Keck Seng Investments (HK:0184) is a investment holdings company listed in the Hong Kong stock exchange.
Before you close this tab thinking that it is another one of those Hong Kong property plays taking advantage of the unrest and decreasing property prices, well, it it not.
Keck Seng Investments owns and operates hotel properties in several countries (USA, Vietnam, Japan, Canada, China etc) as well as residential properties in Macau and Singapore. Yup, no Hong Kong at all.
To cut through all the BS, here are the 3 points that attracted me to this company.
- Large discount to NAV (P/B 0.43, assets priced at cost less depreciation)
- Management has track record of being good capital allocators ( Book Value per share 10 year CAGR of 6.5%
- Upcoming catalyst to unlock value (most important!!!)
So all in all, two words to describe this company; hidden assets.
Keck Seng Investments (KSI) is a holding company that owns and operates quality property assets in several countries. Majority of the shares are owned by the Ho family at 74.8%. This might also mean that they will not be able to purchase anymore shares to avoid triggering a mandatory offer.
Good Capital Allocators
Over the years, KSI has been prudent in their investments and have delivered book value per share growth of 6.5% CAGR over the past 10 years.
For example, they purchased their first US hotel , W Hotel San Francisco, in 2009 after the financial crisis. The deal was made at a capitalization rate of 15.1% and it is a steal at that time. FYI, the average cap rate for 2019 is around 6.9%.
Capitalization Rate : Derived by dividing the net operating income(NOI) by the current market value. Inversely, you can find out the current market value by dividing the NOI by the cap rate. (For more info, refer here)
KSI has categorized their properties into Investment Properties, Hotel Properties and Properties Held for Sale. In this article, I will only focus on the more important assets that are relevant for my NAV calculation.
I have tabulated their hotel properties and as you can see, these hotels are well-known hotels in cities and not some shady properties located in some ghost towns. Except for the 2 hotels under renovation, I can say that their occupancy rate is in the healthy 70+% zone. The hotels in US and Vietnam are the main revenue contributors, with 89% of total hotel revenue and 84% of total revenue in 2018.
This is actually where the “hidden assets” are. KSI has listed several held-for-sale properties in Ocean Garden, Taipa Island, Macau. The entire development (of which KSI had a 70.61% interest) was completed in the early 2000s and KSI stopped selling them back in 2012. As of now, they have about 390,000 sqft of gross floor area and 747 car park lots. Why I call them hidden assets is because the properties are recorded at cost value and the property prices has appreciated alot since then (to be elaborated below). These properties are currently rented out at around 2% yield.

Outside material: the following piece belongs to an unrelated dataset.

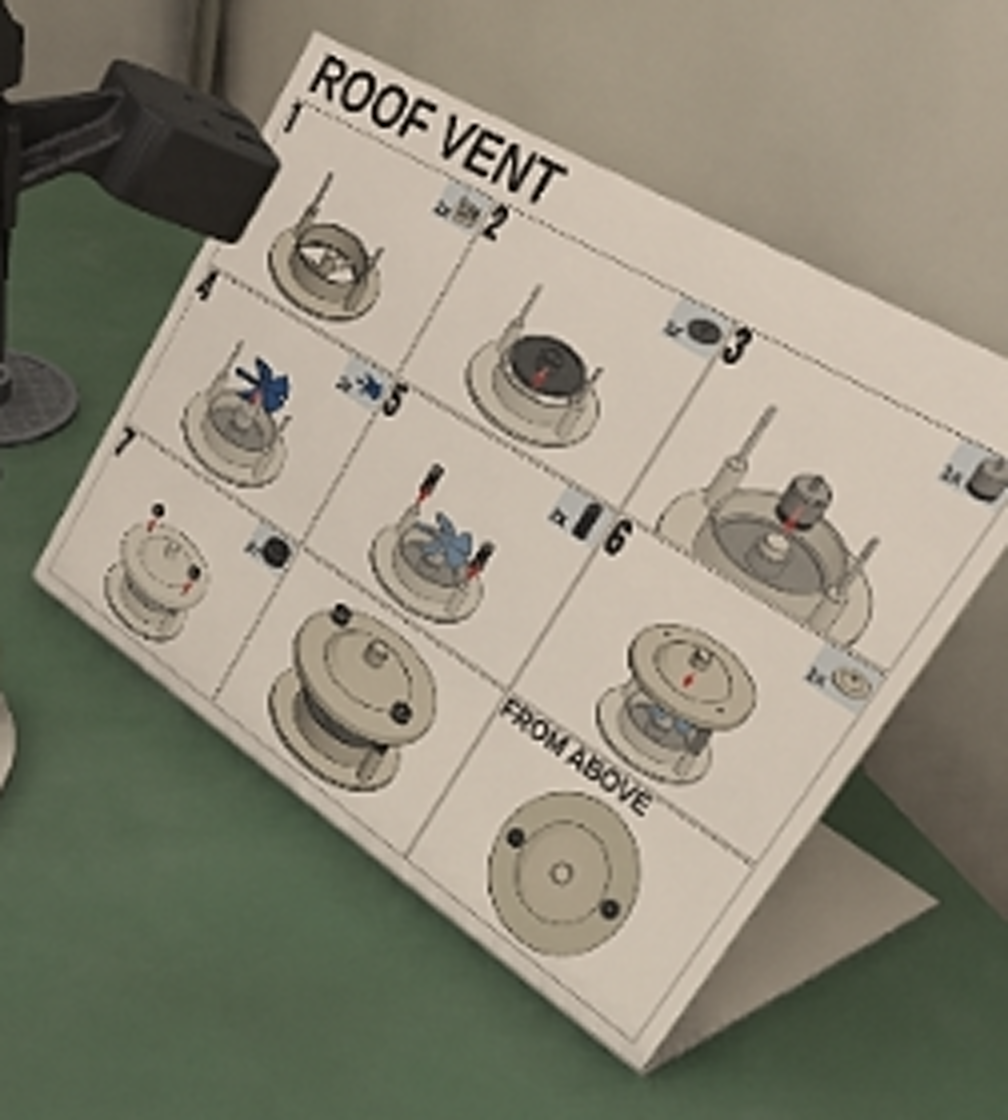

At a glance, their revenue has been increasing over the years. The main revenue driver has been their hotel and club operations. Surprisingly, their slot machines in Vietnam contributes 25% (around HKD 500mil) to their revenues.
Profit has been steady at around HKD 300+mil. The profit dip in 2017 was due to an impairment charge taken on their New York Hotel.
All in all, their 5 year performance is nothing out of the ordinary and has been quite consistent. Their current dividend yield is around 3.4%, decent but not very attractive to me.
Referring to their balance sheet, total assets less liabilities are HKD3.78B, or HKD 11.11 per share. Although this already gives us a P/B ratio of 0.40, all of their properties except for their investment properties are stated at cost. Hence, a more accurate way to determine their NAV would be conducting a sum of the parts valuation with my estimated current value of KSI properties.
The easiest way to value a hotel is by the “Income Capitalization Method”. It works by calculating the NOI, find out the yield, or cap rate for similar hotels and divide the NOI by the cap-rate to get to the final valuation.
Allinstocks.com has a very simple analogy for this method and I shall quote them here.
My calculation for NOI is as follows;
Contribution to profit + income tax + share of profits less losses of associates + finance cost + impairments + depreciation
For Capitalization rate, I used the 2018/2019 hotel industry cap rates for high end hotels for each individual countries. With the two values, here are my valuation for KSI’s hotels.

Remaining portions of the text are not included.